Vomiting and wasting disease of sucking pigs, which bears some resemblance to transmissible gastroenteritis, may be associated with diarrhoea in the older age range of the affected piglets. In this condition the diarrhoea is not severe and is overshadowed by other signs, particularly vomition.

Constipation is a sign of intestinal hypomotility, and is the result of the faecal contents of the gut becoming excessively dry, or of obstruc­tion. Excessively dry faeces occur when there is insufficient water available with a dry-feeding system, when the fibre content of the diet is insufficient to ensure adequate bulk, and in sows in advanced pregnancy, in which lack of exercise is an important predisposing factor. The most important cause of intestinal obstruction is im-paction with either inspissated faeces or large numbers of Ascaris suum. The clinical signs consist of failure to pass faeces, lack of appetite, slight to vigorous straining and depression. When restlessness, exhibited by lying down and standing up again repeated almost continuously and accompanied by vomiting with eructation of gas, is associated with constipation, then intesti­nal obstruction, caused by torsion, intussuscep­tion or strangulation, or peritonitis should be suspected. Intussusception more usually occurs in young pigs and frequently results from feeding unsuitable diets or from the presence of ascarid worms in the small intestine. In addition to the signs of abdominal pain there is the passage of blood-stained mucus and faeces in small amounts and tenesmus, which may lead to prolapse of the rectal mucosa.

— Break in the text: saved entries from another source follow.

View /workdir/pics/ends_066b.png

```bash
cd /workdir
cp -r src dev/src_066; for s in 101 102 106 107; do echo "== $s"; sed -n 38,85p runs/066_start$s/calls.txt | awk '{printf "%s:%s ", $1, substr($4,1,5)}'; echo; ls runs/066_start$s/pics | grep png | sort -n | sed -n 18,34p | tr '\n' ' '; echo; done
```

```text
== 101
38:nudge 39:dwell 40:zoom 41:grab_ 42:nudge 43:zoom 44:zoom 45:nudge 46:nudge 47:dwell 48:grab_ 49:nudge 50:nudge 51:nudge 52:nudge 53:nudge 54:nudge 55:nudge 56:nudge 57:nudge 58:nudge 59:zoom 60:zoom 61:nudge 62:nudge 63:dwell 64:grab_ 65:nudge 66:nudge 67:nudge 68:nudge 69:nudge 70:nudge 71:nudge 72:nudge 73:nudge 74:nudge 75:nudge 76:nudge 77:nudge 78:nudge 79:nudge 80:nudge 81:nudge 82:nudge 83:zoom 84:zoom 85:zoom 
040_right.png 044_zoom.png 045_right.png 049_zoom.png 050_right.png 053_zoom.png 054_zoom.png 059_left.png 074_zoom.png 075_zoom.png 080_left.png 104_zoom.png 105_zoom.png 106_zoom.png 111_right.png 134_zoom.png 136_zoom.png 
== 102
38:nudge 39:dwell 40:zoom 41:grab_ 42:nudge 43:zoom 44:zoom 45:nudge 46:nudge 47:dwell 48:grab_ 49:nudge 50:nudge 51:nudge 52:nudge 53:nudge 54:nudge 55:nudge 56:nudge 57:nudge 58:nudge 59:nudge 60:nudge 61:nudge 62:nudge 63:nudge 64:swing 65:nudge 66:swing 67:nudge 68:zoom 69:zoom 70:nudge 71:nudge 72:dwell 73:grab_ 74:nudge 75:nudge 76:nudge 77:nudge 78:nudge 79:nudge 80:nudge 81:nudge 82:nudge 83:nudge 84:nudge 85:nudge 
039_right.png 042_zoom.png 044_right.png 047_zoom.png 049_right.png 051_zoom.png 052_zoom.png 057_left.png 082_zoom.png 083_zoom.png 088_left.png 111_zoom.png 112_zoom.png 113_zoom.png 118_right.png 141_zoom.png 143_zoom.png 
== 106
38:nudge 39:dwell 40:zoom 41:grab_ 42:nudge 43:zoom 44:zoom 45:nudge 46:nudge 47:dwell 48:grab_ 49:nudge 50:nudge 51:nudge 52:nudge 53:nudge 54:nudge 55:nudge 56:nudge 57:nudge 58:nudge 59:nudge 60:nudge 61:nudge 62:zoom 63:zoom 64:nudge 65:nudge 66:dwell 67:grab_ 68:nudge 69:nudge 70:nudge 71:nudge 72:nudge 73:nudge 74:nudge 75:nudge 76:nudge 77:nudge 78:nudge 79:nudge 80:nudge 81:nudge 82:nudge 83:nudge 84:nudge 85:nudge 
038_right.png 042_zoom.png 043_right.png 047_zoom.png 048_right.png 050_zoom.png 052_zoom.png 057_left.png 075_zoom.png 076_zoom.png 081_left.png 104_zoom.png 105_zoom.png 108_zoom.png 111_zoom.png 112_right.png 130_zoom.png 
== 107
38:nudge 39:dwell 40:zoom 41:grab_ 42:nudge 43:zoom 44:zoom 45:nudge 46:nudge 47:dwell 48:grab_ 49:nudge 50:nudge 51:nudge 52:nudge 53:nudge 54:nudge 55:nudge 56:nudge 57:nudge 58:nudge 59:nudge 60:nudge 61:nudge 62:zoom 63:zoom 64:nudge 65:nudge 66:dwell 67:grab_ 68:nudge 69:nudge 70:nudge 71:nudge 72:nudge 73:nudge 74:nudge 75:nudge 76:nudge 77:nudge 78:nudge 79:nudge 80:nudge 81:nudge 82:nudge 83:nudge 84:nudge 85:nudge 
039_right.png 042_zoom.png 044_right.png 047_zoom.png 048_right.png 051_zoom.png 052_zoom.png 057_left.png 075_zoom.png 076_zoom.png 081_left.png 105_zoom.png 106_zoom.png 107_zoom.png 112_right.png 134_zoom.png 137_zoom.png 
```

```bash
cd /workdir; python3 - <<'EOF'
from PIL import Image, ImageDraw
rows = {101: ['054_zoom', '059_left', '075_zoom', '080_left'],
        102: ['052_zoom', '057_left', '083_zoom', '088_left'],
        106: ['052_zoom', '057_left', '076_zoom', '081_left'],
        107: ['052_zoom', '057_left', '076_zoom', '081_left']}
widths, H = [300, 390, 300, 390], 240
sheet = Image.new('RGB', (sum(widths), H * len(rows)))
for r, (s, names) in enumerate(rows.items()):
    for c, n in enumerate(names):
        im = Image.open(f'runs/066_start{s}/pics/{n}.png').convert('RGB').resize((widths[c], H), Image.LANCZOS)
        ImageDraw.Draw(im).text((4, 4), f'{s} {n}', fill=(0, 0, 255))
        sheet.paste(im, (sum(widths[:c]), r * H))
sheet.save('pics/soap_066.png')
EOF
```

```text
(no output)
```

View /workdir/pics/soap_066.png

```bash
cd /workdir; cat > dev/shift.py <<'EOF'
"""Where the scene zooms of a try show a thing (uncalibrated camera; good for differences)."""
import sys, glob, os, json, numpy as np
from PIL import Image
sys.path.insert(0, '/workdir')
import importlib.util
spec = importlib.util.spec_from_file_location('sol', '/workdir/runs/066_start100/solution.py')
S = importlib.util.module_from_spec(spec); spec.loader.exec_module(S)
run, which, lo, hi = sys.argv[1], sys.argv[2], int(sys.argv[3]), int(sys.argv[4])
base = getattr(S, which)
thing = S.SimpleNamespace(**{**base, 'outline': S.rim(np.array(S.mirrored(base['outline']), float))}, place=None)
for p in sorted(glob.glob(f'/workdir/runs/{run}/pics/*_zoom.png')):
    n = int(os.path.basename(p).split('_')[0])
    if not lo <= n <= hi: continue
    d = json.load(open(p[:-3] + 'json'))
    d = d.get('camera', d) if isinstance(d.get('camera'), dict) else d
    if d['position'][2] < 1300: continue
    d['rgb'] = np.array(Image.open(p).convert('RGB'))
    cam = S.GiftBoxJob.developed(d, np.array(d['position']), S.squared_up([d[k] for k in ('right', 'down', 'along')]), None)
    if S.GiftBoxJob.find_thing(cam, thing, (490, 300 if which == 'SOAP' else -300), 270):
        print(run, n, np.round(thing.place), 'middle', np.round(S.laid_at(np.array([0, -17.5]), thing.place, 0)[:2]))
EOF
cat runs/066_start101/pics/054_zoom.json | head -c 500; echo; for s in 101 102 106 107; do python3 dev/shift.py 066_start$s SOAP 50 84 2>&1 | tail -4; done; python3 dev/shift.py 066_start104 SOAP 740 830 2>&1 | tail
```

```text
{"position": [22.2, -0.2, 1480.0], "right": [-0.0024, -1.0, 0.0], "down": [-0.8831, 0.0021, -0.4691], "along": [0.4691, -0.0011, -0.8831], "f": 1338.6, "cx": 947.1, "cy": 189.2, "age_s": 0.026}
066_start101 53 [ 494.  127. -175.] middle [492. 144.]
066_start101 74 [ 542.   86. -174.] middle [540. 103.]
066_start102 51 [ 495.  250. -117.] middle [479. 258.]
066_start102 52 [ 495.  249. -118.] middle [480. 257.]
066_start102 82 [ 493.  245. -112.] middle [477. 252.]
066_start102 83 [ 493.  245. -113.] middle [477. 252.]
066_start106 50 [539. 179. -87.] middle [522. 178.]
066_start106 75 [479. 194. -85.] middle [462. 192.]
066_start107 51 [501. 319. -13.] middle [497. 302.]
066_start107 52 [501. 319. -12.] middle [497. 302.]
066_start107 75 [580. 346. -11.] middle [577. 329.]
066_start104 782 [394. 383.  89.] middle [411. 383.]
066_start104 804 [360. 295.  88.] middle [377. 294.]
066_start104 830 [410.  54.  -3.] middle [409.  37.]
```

Intestinal torsion is a relatively rare condition occurring in young pigs as a complication of hernial strangulation or of acute peritonitis with adhesions between neighbouring segments of intestine. Strangulation usually affects a loop of intestine in a hernial sac when the former be­comes overfilled with food and is unable to escape from the sac. The majority of such cases are associated with an umbilical hernia, only exceptional instances occurring with scrotal or diaphragmatic hernia. In addition to signs indi­cating acute abdominal pain, local signs are recognizable consisting of inflammation of vary­ing intensity in the skin over the hernial sac, and pain on palpation of the hernial contents which are somewhat firm and cannot be reduced.

Reduced intestinal motility also occurs, along with other signs in oesophagogastric ulceration and diverticulitis and ileitis in pigs. In the former the main signs are pallor due to massive haemor­rhage into the stomach, anorexia and black pasty faeces, changing to mucus-covered pellets which are passed in small amounts. The con­dition is identified by finding ulcers confined to the oesophageal zone of the stomach at post mortem examination. The latter disease is usually associated with signs of acute peritonitis due to ulceration and, sometimes, perforation of the ileum. Post mortem examination reveals gross thickening of the wall of the ileum which may be perforated, with in this instance diffuse peri­tonitis.

Prolapse of the rectal mucosa occurs as the result of inflammation of the rectum (proctitis) which may arise as a stage of progression in enteritis, or follows prolonged and repeated tenesmus in severe constipation.